Sharing and archiving data

Sharing data makes it possible for researchers to validate research results, to reuse data for teaching and further research, and can increase the impact of that research (Piwowar 2007). Sharing is also required by an increasing number of funders and publishers. Funders seek to maximize the impact of the research they fund by encouraging or requiring data sharing. Publishers seek to ensure the research they publish is reproducible, and that sufficient information is included for the scholarly record. While sharing data may pose challenges of "ethical, cultural, legal, financial, or technical nature," it can also pave the way for "more open, ethical, and sustainable science" (Figueiredo 2017).

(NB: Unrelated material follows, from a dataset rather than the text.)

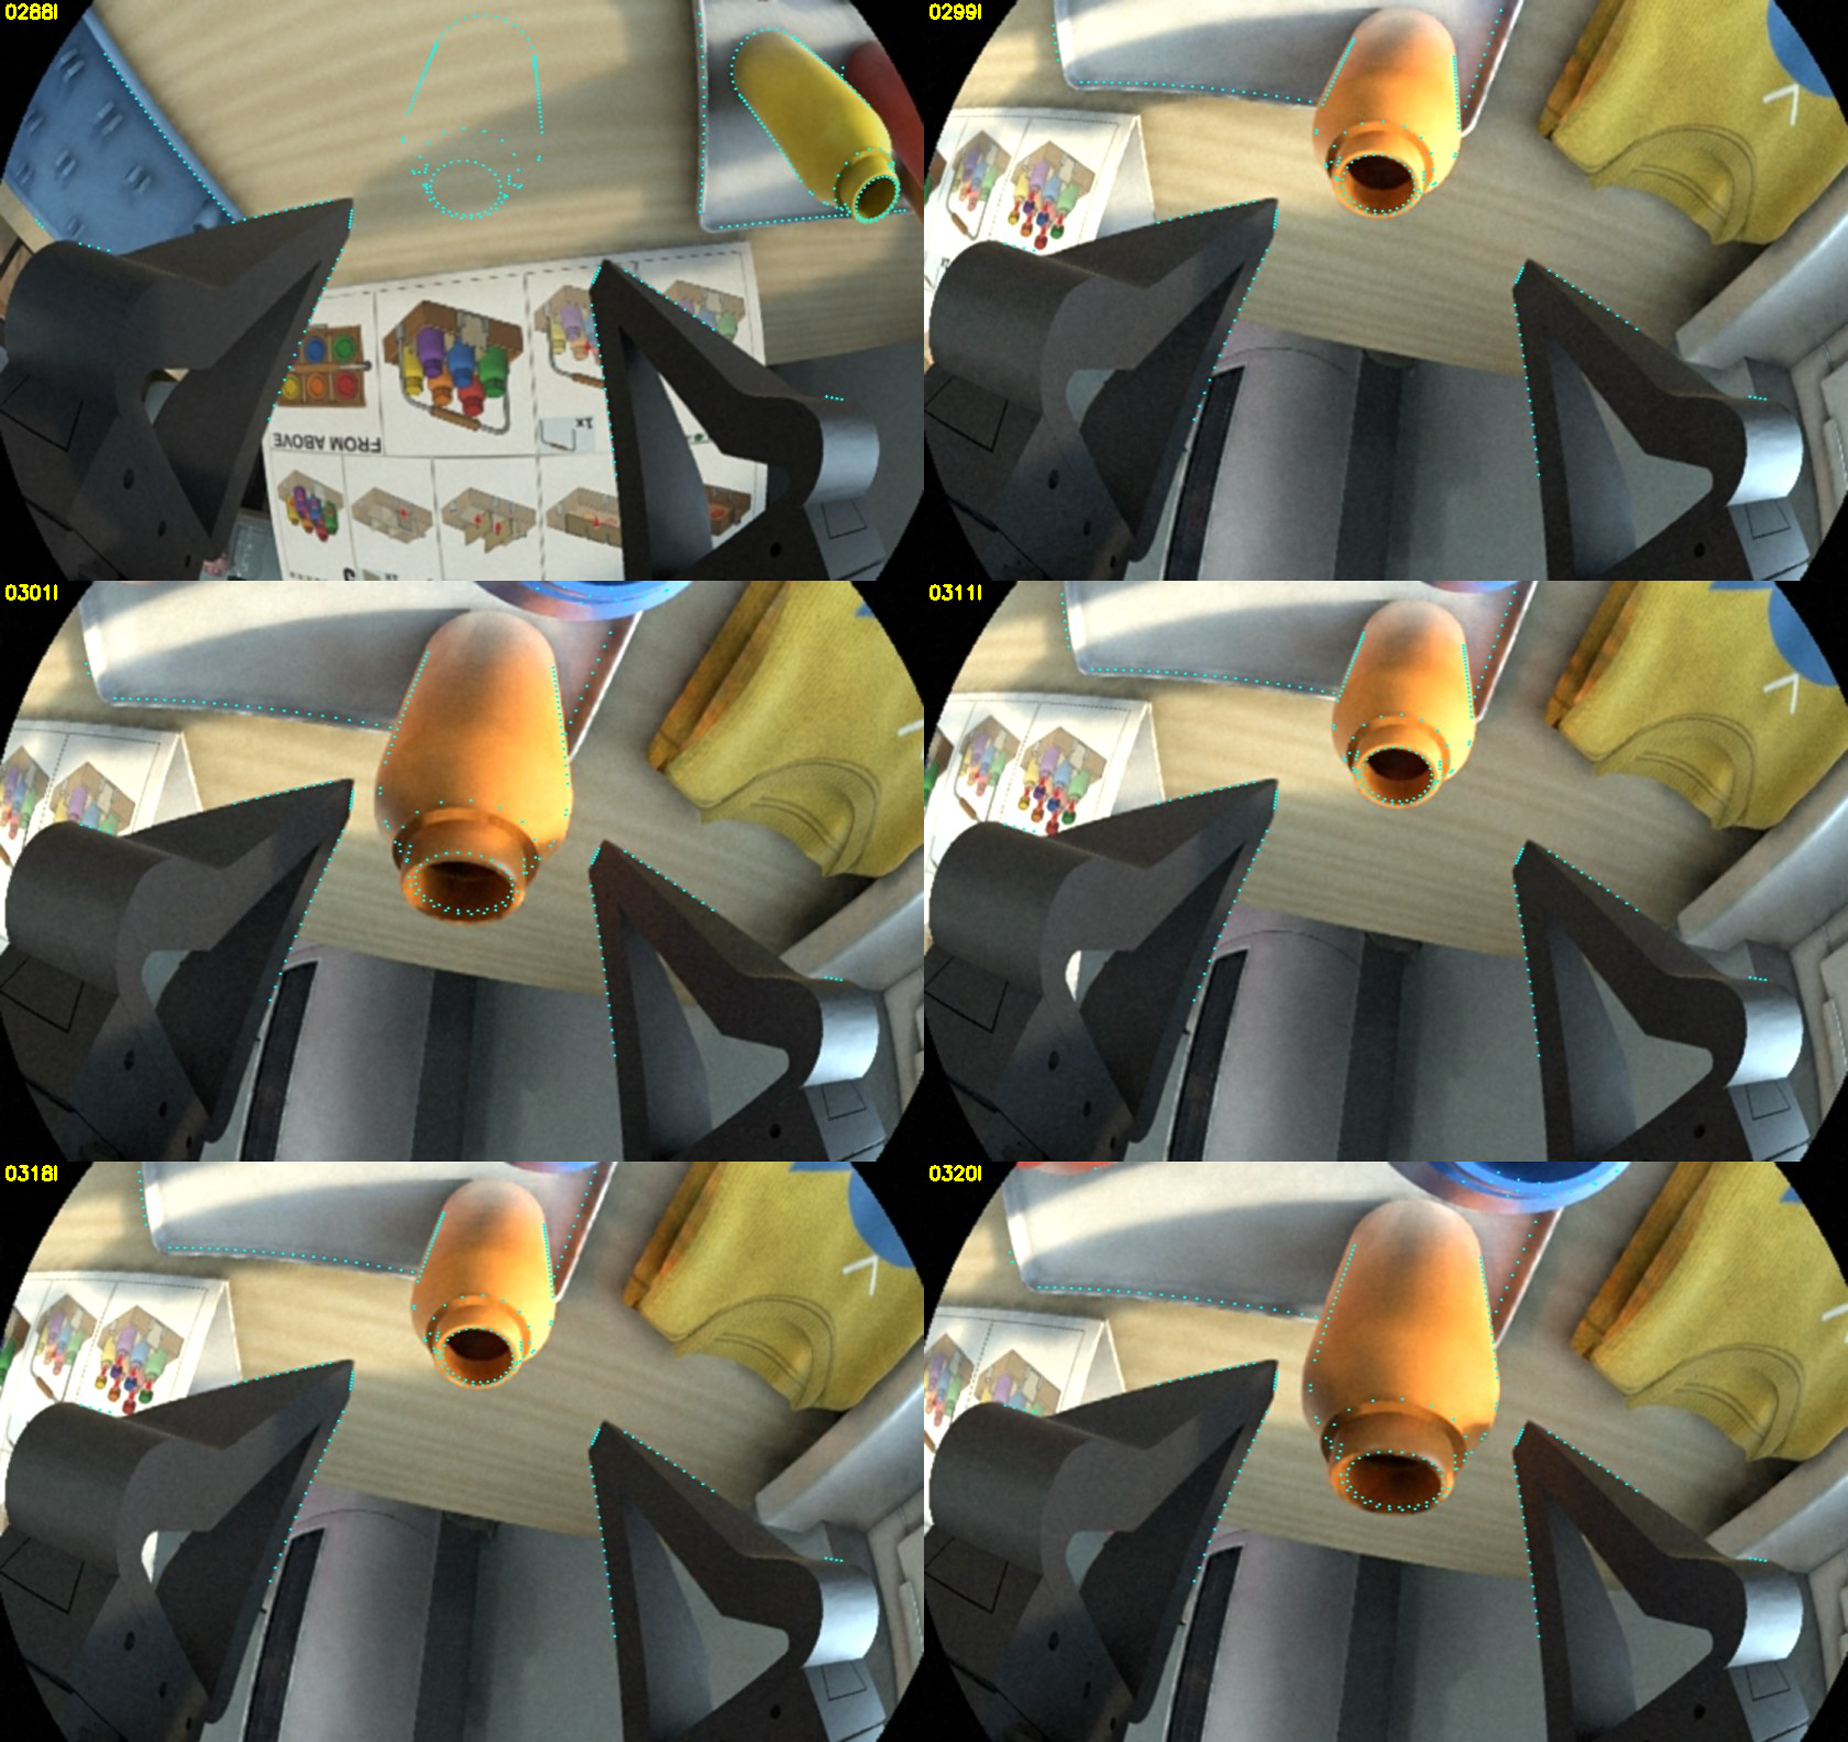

Strategies for archiving and sharing

Data sharing encompasses all strategies by which an investigator might make their data available to a broader audience, but not all sharing strategies allow for long-term preservation. Archives and data repositories have data experts who can provide curation services and long-term management of your data. Archiving your data in a trusted respository will allow for the data to be preserved into the future. We encourage researchers to first contact a trusted repositoryincluding the following options:

  • deposit to a discipline-specific data center or repository like the NCBI databases (National Center for Biotechnology Information)
  • deposit to a curated discipline agnostic repository like Dryad
  • deposit to the University of Dayton's digital repository (eCommons)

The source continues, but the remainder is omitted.